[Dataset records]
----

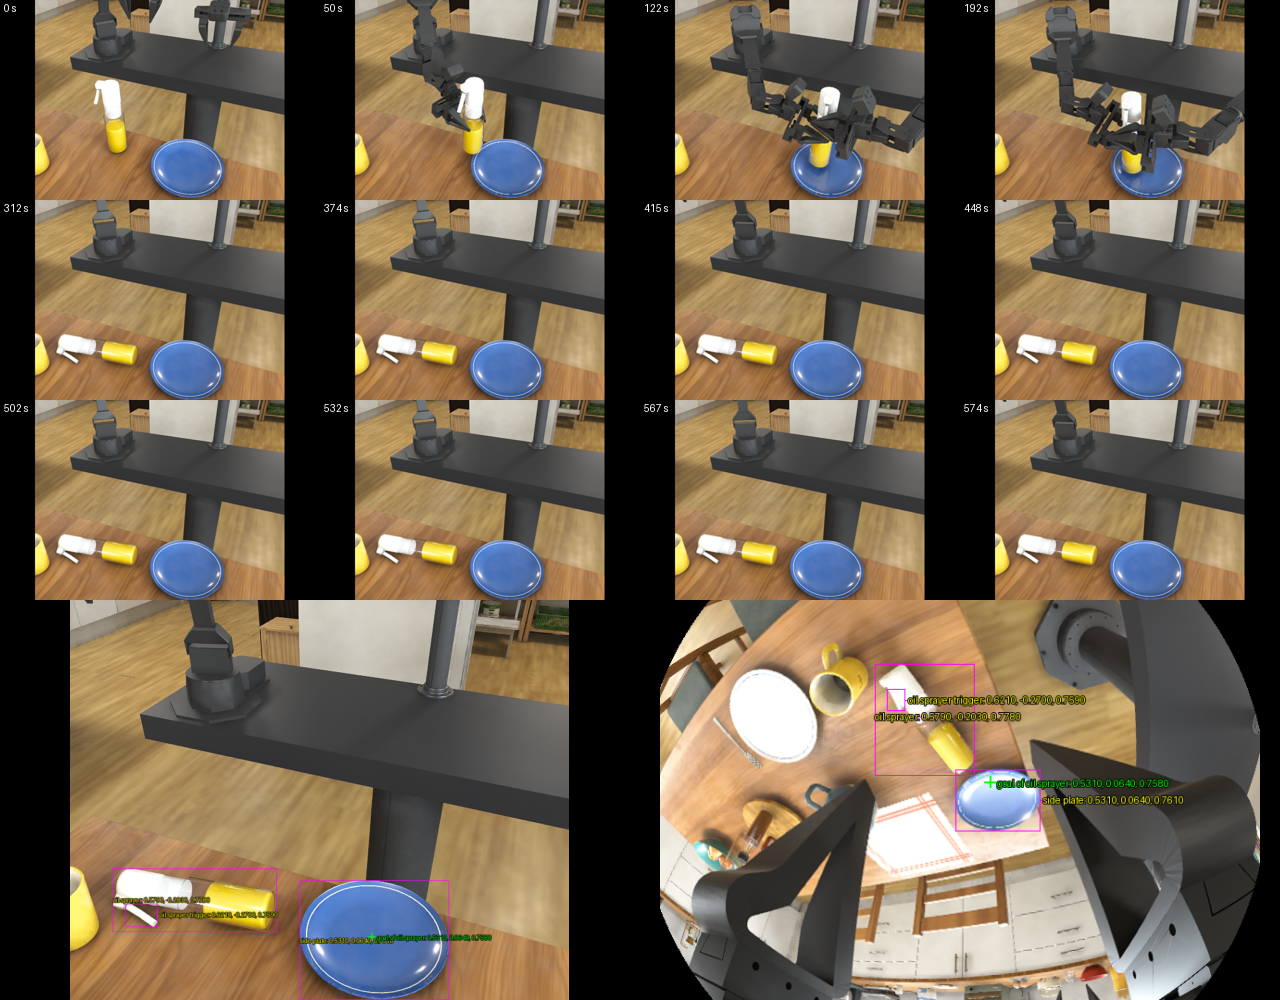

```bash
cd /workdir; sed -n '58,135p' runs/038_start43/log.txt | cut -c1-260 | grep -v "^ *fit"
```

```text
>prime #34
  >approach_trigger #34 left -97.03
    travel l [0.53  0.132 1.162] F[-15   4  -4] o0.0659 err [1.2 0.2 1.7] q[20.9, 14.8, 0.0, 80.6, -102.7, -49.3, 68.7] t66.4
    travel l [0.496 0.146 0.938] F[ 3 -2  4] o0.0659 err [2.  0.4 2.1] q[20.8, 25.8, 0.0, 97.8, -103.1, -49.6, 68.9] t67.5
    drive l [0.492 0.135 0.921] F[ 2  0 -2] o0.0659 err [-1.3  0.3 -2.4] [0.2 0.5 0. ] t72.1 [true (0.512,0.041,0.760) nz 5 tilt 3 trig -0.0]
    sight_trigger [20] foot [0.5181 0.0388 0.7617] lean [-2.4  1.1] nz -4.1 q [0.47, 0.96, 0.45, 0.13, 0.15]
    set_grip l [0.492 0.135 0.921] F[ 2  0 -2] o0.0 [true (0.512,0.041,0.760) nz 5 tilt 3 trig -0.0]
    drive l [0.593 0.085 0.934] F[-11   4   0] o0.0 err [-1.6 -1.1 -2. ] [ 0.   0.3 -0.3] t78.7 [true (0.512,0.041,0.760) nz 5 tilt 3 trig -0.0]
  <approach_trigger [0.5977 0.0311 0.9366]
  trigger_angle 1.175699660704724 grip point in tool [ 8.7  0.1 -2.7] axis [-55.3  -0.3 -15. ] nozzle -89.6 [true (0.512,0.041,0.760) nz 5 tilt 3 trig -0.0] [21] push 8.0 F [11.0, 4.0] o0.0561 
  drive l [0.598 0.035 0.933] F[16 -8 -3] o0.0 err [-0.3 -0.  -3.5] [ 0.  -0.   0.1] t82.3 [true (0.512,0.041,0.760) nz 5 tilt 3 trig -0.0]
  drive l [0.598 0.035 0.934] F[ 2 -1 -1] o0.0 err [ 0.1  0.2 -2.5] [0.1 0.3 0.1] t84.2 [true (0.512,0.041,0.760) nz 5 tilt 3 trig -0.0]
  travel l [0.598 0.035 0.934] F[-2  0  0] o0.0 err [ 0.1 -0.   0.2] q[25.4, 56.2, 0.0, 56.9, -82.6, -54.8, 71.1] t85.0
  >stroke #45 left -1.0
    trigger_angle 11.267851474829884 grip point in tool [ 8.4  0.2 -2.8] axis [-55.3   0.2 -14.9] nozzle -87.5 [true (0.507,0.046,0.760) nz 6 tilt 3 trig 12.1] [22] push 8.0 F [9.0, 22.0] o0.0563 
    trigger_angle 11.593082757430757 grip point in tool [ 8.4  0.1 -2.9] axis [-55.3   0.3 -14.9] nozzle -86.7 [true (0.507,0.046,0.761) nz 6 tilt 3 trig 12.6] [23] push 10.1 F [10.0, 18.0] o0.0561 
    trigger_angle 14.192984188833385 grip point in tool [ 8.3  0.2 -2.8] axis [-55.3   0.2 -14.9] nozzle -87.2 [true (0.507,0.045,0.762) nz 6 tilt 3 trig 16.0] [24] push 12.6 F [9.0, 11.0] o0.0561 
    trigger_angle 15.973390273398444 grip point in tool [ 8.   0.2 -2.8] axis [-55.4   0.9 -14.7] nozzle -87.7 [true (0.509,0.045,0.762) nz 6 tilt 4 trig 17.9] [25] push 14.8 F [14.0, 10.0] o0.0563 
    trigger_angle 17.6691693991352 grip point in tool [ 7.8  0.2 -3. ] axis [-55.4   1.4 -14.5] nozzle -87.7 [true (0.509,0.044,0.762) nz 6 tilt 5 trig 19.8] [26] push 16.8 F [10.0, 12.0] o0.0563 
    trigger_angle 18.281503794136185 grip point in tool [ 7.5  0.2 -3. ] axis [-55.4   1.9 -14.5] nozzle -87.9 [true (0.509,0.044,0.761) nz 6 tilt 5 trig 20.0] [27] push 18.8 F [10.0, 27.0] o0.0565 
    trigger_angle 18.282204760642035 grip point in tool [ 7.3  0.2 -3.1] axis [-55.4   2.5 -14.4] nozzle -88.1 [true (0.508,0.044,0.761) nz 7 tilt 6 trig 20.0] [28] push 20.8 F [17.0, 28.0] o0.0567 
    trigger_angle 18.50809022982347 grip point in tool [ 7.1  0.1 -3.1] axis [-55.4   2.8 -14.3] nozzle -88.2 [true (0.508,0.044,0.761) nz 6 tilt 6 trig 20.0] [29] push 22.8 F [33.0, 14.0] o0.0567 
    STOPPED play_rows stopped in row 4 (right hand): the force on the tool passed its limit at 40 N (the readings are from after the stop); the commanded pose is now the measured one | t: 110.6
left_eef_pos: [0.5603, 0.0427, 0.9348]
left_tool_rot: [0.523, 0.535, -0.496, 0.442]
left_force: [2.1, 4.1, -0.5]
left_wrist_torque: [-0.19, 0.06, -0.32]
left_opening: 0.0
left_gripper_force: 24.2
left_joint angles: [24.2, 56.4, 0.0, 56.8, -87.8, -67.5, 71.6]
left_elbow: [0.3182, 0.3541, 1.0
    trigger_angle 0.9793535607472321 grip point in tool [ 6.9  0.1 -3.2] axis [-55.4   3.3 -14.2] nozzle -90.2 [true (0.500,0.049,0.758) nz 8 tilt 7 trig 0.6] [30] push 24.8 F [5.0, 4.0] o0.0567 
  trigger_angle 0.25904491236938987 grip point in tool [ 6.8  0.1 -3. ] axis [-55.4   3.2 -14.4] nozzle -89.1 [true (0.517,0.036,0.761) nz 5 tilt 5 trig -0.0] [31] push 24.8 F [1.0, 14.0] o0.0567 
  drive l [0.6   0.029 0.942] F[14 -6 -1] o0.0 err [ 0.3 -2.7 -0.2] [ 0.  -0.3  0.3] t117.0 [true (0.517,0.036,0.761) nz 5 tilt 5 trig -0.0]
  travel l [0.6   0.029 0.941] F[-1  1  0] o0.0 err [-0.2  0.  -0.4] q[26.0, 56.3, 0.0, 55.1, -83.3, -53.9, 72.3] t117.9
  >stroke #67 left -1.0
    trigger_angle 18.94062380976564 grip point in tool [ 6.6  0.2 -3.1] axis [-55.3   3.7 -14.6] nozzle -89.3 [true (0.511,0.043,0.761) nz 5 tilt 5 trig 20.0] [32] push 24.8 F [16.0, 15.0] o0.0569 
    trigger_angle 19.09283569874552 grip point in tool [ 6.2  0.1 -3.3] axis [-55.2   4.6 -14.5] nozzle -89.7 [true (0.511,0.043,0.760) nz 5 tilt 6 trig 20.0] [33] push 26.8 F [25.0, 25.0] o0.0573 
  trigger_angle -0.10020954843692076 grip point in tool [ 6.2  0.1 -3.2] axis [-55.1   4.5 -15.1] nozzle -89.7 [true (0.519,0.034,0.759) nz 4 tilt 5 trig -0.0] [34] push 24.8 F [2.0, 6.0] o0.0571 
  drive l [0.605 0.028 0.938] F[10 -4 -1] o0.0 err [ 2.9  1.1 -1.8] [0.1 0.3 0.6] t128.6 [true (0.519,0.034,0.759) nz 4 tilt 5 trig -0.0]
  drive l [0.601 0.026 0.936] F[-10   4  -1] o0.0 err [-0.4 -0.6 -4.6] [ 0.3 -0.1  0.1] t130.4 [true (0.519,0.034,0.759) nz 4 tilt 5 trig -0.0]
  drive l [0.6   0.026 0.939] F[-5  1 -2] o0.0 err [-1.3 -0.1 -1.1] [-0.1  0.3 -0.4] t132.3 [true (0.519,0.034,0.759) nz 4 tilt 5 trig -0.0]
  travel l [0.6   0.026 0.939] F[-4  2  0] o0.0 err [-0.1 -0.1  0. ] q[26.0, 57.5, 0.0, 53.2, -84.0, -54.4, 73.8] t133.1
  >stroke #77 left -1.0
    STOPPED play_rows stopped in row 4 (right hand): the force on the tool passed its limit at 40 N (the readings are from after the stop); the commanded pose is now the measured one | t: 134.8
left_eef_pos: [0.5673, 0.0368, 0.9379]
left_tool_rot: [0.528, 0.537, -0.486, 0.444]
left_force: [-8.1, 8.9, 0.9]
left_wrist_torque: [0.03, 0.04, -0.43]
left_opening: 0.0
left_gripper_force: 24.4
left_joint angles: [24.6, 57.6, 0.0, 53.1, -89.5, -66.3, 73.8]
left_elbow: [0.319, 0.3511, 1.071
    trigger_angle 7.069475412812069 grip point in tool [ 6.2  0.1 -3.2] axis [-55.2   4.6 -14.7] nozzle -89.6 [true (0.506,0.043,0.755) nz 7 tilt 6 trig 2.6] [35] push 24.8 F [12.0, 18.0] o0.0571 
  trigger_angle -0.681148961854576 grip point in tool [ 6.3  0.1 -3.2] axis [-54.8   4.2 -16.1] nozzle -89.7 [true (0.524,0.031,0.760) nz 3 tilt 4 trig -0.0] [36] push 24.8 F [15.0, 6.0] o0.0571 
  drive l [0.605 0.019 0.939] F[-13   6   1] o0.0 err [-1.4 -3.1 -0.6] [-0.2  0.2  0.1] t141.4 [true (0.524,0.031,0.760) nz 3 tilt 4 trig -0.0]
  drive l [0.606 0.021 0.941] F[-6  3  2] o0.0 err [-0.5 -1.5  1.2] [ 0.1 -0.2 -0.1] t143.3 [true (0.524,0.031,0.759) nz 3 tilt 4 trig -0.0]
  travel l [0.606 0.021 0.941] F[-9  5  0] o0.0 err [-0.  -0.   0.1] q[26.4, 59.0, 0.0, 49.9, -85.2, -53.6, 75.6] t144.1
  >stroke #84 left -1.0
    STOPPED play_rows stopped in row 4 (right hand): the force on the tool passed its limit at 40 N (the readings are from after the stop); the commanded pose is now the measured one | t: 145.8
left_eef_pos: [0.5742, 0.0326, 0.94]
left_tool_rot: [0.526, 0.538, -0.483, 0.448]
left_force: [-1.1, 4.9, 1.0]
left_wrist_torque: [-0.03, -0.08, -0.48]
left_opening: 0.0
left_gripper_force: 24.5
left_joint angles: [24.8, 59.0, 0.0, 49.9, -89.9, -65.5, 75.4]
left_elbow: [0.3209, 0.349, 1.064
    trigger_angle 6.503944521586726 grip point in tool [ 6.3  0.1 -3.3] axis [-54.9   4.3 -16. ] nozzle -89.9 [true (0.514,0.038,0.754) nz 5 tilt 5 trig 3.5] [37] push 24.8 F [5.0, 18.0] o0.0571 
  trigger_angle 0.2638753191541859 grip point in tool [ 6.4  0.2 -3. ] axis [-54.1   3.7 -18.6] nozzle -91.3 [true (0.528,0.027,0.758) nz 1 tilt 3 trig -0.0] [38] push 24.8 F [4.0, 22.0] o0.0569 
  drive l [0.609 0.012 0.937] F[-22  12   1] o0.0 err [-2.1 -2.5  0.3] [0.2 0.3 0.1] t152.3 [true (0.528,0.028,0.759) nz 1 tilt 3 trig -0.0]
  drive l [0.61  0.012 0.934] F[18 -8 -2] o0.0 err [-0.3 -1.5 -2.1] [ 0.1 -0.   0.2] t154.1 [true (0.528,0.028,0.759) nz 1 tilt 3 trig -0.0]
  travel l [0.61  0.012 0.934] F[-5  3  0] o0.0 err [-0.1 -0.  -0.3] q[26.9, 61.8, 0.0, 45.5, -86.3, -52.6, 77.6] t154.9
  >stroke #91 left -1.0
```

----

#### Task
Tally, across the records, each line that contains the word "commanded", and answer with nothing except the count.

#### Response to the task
3